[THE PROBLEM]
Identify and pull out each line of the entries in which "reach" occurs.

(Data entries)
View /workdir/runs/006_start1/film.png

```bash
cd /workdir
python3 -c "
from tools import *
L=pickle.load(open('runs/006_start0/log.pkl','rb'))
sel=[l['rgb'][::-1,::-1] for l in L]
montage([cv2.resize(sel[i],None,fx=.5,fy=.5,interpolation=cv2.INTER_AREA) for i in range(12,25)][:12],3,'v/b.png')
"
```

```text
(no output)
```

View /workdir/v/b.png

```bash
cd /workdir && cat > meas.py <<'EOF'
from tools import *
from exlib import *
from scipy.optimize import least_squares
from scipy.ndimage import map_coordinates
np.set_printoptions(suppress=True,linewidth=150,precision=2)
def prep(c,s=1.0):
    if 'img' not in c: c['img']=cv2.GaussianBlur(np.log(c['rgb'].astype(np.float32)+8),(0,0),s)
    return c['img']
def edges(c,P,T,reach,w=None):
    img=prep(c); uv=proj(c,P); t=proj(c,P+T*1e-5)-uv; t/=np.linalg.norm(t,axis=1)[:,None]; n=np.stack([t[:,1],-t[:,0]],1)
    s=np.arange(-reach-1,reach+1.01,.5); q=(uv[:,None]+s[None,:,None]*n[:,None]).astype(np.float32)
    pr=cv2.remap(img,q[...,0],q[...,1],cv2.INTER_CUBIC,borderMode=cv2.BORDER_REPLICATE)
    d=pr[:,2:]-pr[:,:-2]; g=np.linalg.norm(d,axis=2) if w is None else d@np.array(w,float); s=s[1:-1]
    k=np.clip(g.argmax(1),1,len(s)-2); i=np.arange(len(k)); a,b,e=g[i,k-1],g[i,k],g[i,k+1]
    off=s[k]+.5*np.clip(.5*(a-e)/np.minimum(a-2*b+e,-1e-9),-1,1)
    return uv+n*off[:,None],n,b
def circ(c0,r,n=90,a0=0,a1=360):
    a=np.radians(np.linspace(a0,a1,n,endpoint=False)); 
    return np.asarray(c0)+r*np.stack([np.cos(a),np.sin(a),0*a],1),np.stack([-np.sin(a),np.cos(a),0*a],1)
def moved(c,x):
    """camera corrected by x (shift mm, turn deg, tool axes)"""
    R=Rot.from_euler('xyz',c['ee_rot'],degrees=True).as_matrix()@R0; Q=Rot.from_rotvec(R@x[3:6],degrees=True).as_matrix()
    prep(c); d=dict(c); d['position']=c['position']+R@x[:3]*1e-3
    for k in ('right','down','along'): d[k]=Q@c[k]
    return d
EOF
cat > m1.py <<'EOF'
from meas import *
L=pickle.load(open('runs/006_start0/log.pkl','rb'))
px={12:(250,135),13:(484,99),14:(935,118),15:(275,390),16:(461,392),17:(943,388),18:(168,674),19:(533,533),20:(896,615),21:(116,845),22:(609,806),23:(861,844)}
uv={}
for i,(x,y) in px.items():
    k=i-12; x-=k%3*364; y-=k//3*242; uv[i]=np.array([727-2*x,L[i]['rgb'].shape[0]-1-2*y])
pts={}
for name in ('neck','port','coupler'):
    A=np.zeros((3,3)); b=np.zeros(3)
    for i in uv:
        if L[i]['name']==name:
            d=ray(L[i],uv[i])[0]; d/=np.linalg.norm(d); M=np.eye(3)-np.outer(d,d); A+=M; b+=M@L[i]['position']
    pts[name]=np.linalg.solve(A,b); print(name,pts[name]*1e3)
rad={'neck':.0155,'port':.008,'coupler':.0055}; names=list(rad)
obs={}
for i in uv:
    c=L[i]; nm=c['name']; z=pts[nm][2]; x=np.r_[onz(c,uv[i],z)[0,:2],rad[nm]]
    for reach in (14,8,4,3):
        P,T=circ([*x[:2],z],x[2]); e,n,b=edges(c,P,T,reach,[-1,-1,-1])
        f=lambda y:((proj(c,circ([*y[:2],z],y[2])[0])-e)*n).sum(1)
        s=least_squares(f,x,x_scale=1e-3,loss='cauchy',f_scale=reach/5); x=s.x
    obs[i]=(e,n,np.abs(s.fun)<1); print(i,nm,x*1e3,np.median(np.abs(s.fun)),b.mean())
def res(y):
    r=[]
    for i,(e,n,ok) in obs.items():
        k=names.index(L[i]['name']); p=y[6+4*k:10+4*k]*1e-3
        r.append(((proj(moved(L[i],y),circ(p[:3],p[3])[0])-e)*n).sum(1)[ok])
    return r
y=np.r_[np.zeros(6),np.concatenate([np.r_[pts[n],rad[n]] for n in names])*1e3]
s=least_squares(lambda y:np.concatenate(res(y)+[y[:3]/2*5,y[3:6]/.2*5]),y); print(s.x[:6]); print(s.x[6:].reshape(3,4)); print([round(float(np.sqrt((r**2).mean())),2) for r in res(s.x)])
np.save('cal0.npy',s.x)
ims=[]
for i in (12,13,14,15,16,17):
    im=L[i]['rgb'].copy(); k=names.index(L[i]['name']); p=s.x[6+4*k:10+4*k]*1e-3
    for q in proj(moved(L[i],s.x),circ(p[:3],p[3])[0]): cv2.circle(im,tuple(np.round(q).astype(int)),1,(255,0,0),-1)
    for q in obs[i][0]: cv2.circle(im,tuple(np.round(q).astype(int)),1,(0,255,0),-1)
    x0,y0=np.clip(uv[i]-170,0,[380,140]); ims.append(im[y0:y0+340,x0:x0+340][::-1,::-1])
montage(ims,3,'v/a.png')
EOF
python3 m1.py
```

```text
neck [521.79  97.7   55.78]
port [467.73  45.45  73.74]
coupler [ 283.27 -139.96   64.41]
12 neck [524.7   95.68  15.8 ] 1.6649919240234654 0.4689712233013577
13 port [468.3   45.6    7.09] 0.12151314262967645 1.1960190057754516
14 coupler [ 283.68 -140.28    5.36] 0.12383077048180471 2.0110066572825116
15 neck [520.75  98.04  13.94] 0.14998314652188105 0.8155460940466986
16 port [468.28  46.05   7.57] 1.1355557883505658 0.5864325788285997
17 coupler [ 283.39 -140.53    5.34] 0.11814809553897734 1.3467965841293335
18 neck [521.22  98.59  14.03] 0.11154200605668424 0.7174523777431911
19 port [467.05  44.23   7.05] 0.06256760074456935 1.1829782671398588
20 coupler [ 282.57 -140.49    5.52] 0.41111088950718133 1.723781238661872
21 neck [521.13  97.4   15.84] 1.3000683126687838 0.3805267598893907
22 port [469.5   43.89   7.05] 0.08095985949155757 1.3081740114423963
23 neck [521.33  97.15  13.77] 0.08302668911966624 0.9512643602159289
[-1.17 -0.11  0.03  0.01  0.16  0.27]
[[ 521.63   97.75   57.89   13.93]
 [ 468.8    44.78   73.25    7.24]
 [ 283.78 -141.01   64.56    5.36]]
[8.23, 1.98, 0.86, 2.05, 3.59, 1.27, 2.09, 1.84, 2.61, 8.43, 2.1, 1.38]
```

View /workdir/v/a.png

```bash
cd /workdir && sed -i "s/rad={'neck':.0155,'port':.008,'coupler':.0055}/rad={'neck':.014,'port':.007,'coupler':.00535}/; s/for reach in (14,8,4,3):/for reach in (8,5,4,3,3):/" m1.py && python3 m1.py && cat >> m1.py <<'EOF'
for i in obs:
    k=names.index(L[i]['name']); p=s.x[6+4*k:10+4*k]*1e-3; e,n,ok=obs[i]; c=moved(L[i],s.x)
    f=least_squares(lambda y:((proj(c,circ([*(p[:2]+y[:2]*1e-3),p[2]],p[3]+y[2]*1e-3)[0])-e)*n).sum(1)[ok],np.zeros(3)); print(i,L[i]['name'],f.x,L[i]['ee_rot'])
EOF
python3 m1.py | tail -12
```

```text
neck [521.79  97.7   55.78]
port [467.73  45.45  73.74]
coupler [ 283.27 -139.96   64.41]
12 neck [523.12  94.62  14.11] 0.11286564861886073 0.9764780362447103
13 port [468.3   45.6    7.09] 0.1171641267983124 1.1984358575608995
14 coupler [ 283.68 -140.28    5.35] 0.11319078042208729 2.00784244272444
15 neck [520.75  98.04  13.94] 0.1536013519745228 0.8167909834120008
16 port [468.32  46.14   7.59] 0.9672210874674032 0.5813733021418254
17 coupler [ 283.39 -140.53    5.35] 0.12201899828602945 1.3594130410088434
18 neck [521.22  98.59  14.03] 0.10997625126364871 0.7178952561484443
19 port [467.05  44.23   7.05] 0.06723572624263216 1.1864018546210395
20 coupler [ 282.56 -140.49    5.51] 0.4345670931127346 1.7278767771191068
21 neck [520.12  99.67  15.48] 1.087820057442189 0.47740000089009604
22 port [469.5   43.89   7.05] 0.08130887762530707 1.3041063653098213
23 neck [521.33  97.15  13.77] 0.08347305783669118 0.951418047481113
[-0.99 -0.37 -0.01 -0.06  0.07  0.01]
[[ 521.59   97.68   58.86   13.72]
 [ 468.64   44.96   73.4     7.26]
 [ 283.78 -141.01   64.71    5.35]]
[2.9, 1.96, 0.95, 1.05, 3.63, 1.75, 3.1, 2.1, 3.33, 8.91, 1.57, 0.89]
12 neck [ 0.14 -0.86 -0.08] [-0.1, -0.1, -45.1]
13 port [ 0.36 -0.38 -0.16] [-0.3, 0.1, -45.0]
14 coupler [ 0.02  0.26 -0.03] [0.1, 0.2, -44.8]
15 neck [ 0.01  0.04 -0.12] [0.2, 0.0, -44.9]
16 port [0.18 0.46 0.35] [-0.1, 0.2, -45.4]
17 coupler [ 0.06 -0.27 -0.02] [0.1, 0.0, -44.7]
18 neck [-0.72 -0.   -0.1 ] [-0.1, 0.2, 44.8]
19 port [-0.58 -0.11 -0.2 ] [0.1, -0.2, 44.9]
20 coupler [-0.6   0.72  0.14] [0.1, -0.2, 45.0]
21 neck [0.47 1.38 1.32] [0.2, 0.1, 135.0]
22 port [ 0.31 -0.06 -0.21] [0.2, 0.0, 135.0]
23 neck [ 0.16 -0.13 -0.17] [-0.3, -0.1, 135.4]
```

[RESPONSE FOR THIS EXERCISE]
def edges(c,P,T,reach,w=None):
    s=np.arange(-reach-1,reach+1.01,.5); q=(uv[:,None]+s[None,:,None]*n[:,None]).astype(np.float32)
    for reach in (14,8,4,3):
        P,T=circ([*x[:2],z],x[2]); e,n,b=edges(c,P,T,reach,[-1,-1,-1])
        s=least_squares(f,x,x_scale=1e-3,loss='cauchy',f_scale=reach/5); x=s.x
cd /workdir && sed -i "s/rad={'neck':.0155,'port':.008,'coupler':.0055}/rad={'neck':.014,'port':.007,'coupler':.00535}/; s/for reach in (14,8,4,3):/for reach in (8,5,4,3,3):/" m1.py && python3 m1.py && cat >> m1.py <<'EOF'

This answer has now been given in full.